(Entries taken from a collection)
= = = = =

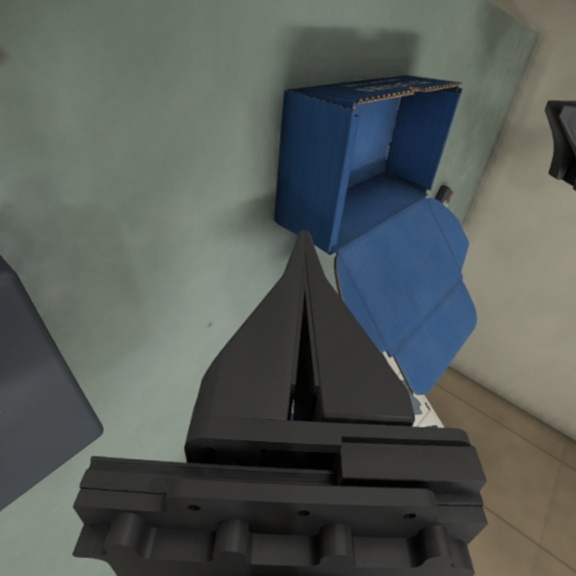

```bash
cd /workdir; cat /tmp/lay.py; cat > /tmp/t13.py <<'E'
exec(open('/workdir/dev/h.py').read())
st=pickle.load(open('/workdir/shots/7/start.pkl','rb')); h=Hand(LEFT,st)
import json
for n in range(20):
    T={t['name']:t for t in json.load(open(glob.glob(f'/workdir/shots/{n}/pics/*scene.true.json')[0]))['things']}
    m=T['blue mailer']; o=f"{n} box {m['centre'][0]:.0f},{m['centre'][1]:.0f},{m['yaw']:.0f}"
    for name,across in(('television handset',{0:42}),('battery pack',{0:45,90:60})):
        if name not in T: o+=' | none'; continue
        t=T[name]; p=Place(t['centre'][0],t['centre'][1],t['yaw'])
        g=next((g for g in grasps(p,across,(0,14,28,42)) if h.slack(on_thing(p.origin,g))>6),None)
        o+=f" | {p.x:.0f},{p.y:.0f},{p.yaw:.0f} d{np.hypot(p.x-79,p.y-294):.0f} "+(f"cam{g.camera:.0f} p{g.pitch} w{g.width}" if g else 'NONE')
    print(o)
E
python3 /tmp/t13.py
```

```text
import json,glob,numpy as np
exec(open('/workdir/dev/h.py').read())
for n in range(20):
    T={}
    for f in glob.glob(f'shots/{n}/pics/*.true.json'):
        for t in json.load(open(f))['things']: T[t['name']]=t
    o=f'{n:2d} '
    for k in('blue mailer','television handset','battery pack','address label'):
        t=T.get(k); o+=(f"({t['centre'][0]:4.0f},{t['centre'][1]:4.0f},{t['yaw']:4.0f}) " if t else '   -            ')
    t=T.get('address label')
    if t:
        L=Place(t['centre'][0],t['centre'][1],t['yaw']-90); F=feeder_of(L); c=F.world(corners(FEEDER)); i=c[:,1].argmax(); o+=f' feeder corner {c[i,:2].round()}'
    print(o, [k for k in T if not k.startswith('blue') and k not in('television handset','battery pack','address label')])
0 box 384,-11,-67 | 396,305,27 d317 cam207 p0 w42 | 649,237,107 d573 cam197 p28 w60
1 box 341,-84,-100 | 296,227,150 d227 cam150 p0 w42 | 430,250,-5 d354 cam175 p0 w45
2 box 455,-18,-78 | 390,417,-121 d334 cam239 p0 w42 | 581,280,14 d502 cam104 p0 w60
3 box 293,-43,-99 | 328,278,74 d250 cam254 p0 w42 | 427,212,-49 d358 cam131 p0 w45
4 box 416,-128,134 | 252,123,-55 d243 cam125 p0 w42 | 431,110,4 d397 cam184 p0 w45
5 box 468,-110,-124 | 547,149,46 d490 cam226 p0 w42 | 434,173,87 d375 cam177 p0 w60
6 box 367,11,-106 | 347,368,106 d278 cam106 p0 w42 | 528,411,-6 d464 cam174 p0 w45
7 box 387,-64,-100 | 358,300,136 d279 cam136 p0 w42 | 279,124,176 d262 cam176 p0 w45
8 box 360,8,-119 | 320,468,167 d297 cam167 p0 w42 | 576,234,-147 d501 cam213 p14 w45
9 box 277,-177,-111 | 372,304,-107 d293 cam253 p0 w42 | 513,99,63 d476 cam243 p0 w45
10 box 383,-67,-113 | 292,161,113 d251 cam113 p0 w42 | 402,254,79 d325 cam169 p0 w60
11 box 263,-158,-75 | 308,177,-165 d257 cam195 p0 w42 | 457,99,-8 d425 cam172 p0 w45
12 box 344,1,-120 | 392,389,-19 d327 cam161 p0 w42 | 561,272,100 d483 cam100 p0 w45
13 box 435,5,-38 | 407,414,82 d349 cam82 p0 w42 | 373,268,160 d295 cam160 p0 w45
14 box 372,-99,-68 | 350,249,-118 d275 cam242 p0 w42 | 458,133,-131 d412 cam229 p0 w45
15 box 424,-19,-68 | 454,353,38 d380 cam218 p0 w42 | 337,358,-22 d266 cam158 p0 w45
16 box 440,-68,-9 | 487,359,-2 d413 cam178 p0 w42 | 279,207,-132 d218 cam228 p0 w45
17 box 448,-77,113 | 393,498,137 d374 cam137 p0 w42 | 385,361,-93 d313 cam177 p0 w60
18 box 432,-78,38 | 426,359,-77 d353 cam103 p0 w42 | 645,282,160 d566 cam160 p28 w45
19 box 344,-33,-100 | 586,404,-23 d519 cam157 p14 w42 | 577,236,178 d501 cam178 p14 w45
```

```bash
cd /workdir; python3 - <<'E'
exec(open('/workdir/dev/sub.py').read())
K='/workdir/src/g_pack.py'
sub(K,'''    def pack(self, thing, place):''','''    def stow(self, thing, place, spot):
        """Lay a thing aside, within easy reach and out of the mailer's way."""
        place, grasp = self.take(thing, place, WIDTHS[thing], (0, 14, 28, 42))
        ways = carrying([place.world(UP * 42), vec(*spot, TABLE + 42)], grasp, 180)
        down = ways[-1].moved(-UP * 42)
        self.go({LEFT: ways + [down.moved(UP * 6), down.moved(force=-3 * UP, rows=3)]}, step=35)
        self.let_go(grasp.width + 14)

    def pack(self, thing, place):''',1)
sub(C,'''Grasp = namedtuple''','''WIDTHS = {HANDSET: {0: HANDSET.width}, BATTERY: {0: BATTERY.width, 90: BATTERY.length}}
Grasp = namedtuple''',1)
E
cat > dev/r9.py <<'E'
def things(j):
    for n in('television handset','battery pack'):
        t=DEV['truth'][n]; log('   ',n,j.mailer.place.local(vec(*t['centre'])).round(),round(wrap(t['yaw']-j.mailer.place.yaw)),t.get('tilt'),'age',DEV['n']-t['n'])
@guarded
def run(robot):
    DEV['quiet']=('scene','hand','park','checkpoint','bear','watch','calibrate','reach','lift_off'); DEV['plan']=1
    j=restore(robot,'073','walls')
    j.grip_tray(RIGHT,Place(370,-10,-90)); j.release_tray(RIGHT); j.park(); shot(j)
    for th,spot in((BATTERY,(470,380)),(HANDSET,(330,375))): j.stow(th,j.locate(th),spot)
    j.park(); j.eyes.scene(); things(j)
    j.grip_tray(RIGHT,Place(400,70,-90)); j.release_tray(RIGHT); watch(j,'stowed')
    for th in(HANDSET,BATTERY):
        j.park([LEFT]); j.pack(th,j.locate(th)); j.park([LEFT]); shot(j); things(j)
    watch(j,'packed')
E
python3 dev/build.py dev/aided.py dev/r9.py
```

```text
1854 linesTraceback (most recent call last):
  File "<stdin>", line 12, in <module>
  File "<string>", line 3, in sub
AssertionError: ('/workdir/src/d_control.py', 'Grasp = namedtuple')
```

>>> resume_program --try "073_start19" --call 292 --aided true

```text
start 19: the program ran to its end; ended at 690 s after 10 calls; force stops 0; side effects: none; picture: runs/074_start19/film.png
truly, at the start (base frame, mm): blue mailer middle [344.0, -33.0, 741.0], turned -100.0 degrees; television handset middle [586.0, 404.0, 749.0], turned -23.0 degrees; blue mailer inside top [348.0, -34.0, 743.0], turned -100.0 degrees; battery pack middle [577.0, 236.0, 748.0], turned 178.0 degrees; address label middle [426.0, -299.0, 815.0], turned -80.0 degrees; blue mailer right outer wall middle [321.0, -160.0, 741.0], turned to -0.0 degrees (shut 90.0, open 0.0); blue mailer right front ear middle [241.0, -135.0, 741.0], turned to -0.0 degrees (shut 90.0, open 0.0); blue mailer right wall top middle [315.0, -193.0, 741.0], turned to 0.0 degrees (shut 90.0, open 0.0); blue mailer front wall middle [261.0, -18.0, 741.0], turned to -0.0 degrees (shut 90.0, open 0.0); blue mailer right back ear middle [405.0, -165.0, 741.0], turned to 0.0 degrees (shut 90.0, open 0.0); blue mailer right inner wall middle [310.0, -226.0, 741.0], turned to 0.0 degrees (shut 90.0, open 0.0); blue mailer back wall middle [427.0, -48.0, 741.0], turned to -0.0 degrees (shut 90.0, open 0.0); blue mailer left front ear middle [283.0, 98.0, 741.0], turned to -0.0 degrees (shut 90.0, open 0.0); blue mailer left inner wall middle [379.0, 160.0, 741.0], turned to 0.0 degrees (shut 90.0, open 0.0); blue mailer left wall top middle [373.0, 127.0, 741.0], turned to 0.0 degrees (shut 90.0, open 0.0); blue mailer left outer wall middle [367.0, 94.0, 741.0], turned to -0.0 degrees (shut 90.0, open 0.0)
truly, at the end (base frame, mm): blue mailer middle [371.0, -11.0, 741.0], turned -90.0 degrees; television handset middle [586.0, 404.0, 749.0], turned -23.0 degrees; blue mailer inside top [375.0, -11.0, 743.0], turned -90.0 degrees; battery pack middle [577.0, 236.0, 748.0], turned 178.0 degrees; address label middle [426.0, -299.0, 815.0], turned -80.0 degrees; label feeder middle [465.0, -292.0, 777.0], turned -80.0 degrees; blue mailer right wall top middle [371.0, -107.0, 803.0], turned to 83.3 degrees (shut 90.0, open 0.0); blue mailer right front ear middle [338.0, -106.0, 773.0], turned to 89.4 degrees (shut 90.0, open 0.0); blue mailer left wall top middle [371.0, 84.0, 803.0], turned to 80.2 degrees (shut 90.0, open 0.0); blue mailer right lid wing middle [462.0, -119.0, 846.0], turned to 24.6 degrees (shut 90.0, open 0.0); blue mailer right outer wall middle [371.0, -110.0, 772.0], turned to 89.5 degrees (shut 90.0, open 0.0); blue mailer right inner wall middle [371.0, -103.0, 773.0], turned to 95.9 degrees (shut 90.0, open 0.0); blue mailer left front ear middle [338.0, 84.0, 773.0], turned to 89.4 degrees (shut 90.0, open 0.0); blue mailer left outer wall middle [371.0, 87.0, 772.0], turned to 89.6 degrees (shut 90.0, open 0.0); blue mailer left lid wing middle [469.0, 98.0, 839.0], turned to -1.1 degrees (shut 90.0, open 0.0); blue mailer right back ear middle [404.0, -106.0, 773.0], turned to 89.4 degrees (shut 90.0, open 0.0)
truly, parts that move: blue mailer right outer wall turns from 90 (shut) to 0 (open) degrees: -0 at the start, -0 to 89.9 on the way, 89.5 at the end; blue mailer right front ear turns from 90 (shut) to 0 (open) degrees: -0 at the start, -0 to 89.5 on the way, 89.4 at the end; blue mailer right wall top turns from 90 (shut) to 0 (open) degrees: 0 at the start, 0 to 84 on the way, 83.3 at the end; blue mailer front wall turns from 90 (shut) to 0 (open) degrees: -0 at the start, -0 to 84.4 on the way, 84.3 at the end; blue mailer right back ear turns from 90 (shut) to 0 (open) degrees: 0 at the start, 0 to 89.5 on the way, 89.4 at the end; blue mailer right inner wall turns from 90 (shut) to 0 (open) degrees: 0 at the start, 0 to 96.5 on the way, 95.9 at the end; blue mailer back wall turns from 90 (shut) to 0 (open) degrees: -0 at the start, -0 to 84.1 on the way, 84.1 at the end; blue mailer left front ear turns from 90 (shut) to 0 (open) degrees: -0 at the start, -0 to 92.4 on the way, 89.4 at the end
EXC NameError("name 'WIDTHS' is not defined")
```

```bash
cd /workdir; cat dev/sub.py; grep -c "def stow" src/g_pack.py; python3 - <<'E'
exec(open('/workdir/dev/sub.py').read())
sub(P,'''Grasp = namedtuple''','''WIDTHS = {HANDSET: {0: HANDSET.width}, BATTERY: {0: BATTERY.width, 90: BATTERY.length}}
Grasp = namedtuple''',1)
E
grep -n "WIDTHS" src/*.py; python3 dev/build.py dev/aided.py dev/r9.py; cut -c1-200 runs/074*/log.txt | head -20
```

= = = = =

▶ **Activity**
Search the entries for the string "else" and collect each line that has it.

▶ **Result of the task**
        o+=f" | {p.x:.0f},{p.y:.0f},{p.yaw:.0f} d{np.hypot(p.x-79,p.y-294):.0f} "+(f"cam{g.camera:.0f} p{g.pitch} w{g.width}" if g else 'NONE')
        t=T.get(k); o+=(f"({t['centre'][0]:4.0f},{t['centre'][1]:4.0f},{t['yaw']:4.0f}) " if t else '   -            ')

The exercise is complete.